Quadram Institute Bioscience in Norwich has received £2 million from UKRI to fund state-of-the-art cloud-computing infrastructure to enable UK microbiologists to analyse microbial sequences, including COVID-19 viral genomes.

Quadram has launched CLIMB-BIG-DATA, a five-year collaborative cross-institutional programme to deliver a robust and user-friendly cloud-computing infrastructure for microbial bioinformatics.

The aim is to provide microbiologists across the UK with the computational infrastructure and tools to analyse DNA and RNA sequences from microbes, allowing them to cope with the deluge of big data created by modern sequencing pipelines.
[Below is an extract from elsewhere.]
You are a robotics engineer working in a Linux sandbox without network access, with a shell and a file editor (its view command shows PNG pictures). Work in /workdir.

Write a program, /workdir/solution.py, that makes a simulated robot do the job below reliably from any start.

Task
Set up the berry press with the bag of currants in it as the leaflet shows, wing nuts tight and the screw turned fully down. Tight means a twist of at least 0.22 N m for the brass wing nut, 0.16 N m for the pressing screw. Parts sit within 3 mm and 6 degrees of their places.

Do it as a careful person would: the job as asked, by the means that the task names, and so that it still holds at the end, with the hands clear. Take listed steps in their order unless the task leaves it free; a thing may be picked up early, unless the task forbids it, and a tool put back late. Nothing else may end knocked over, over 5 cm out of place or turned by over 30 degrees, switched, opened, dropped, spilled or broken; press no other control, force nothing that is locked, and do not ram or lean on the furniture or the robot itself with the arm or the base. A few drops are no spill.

The programme builds on the success of a previous project, CLIMB (Cloud Infrastructure in Microbial Bioinformatics). It is supported by the UKRI grant but over the next five years the project will steadily become self-sufficient by gleaning funds from users.

CLIMB-BIG-DATA is a partnership of eight institutions. It is led by Quadram  on the Norwich Research Park, joined by the Universities of Bath, Birmingham, Cardiff, Leicester, Swansea and Warwick, together with the MRC Unit The Gambia at the London School of Hygiene & Tropical Medicine.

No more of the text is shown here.